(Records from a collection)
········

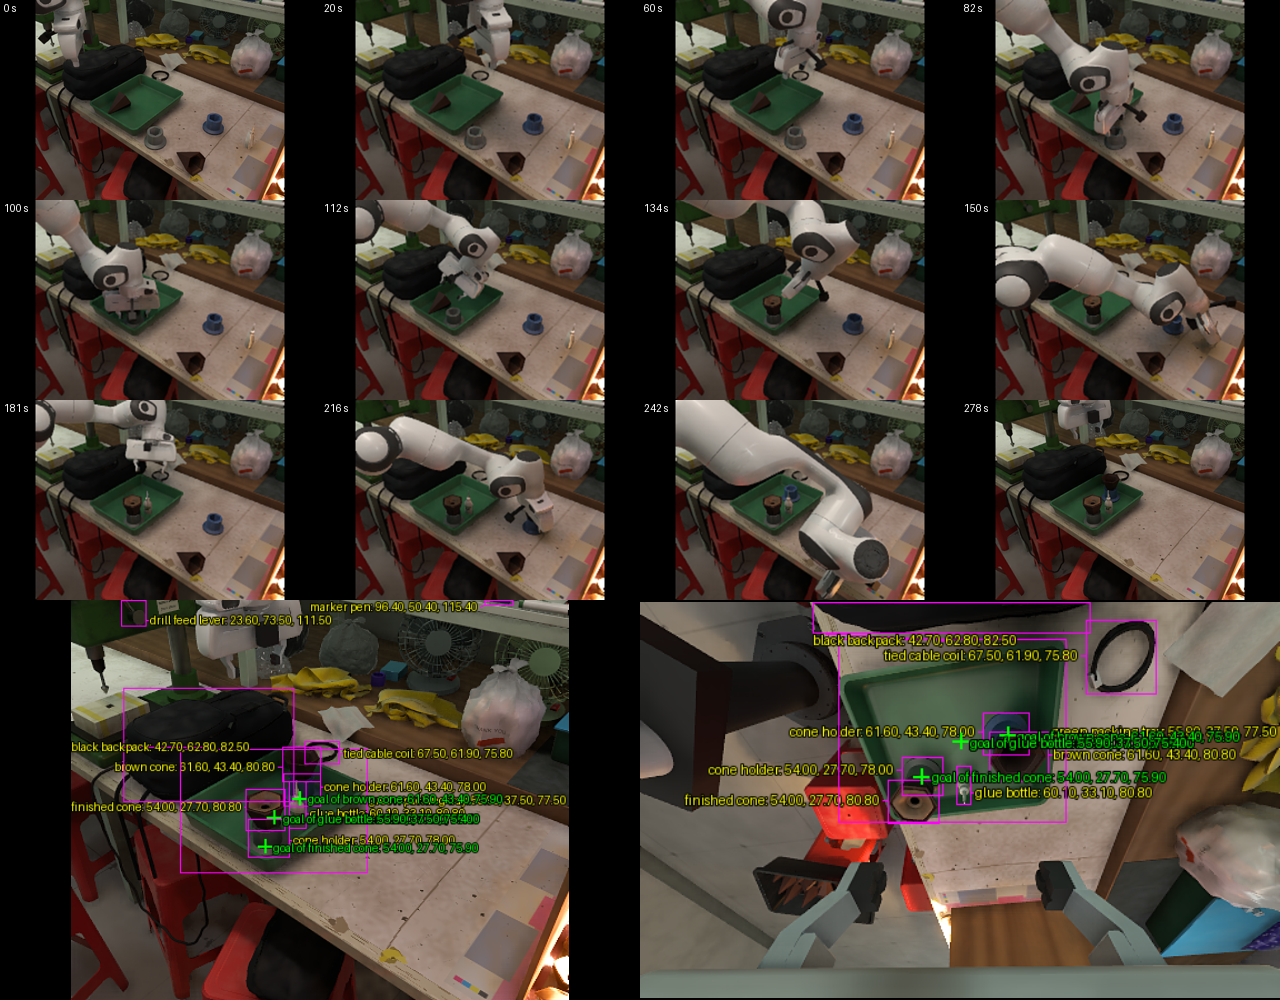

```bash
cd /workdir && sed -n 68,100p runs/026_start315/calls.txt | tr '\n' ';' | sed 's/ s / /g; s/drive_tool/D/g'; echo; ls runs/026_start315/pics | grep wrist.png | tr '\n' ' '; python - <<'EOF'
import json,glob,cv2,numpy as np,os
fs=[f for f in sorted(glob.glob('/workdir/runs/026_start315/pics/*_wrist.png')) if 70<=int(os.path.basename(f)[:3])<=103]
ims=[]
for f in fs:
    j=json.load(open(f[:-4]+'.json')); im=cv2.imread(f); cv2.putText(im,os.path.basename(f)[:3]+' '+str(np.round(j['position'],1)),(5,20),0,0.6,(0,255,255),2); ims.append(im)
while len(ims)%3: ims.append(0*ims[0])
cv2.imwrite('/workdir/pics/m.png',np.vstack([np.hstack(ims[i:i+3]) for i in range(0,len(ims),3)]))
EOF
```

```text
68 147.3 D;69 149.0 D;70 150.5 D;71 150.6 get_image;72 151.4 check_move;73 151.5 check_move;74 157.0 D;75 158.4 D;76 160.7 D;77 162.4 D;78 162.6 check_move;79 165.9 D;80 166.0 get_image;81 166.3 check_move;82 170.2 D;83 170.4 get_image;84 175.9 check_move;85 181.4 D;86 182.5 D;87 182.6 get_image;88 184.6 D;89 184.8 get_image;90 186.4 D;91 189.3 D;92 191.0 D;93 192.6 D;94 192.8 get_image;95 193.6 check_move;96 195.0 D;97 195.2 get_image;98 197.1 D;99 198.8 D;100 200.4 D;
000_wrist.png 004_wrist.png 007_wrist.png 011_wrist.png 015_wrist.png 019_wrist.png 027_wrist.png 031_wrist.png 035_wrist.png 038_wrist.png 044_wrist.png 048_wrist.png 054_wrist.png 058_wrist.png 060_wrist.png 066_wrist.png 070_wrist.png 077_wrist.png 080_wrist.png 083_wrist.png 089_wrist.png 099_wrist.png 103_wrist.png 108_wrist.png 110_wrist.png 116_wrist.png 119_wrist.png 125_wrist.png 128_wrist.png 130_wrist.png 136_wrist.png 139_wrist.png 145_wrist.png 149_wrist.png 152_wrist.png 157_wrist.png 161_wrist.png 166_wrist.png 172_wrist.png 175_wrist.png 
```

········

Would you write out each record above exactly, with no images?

```bash
cd /workdir && sed -n 68,100p runs/026_start315/calls.txt | tr '\n' ';' | sed 's/ s / /g; s/drive_tool/D/g'; echo; ls runs/026_start315/pics | grep wrist.png | tr '\n' ' '; python - <<'EOF'
import json,glob,cv2,numpy as np,os
fs=[f for f in sorted(glob.glob('/workdir/runs/026_start315/pics/*_wrist.png')) if 70<=int(os.path.basename(f)[:3])<=103]
ims=[]
for f in fs:
    j=json.load(open(f[:-4]+'.json')); im=cv2.imread(f); cv2.putText(im,os.path.basename(f)[:3]+' '+str(np.round(j['position'],1)),(5,20),0,0.6,(0,255,255),2); ims.append(im)
while len(ims)%3: ims.append(0*ims[0])
cv2.imwrite('/workdir/pics/m.png',np.vstack([np.hstack(ims[i:i+3]) for i in range(0,len(ims),3)]))
EOF
```

```text
68 147.3 D;69 149.0 D;70 150.5 D;71 150.6 get_image;72 151.4 check_move;73 151.5 check_move;74 157.0 D;75 158.4 D;76 160.7 D;77 162.4 D;78 162.6 check_move;79 165.9 D;80 166.0 get_image;81 166.3 check_move;82 170.2 D;83 170.4 get_image;84 175.9 check_move;85 181.4 D;86 182.5 D;87 182.6 get_image;88 184.6 D;89 184.8 get_image;90 186.4 D;91 189.3 D;92 191.0 D;93 192.6 D;94 192.8 get_image;95 193.6 check_move;96 195.0 D;97 195.2 get_image;98 197.1 D;99 198.8 D;100 200.4 D;
000_wrist.png 004_wrist.png 007_wrist.png 011_wrist.png 015_wrist.png 019_wrist.png 027_wrist.png 031_wrist.png 035_wrist.png 038_wrist.png 044_wrist.png 048_wrist.png 054_wrist.png 058_wrist.png 060_wrist.png 066_wrist.png 070_wrist.png 077_wrist.png 080_wrist.png 083_wrist.png 089_wrist.png 099_wrist.png 103_wrist.png 108_wrist.png 110_wrist.png 116_wrist.png 119_wrist.png 125_wrist.png 128_wrist.png 130_wrist.png 136_wrist.png 139_wrist.png 145_wrist.png 149_wrist.png 152_wrist.png 157_wrist.png 161_wrist.png 166_wrist.png 172_wrist.png 175_wrist.png 
```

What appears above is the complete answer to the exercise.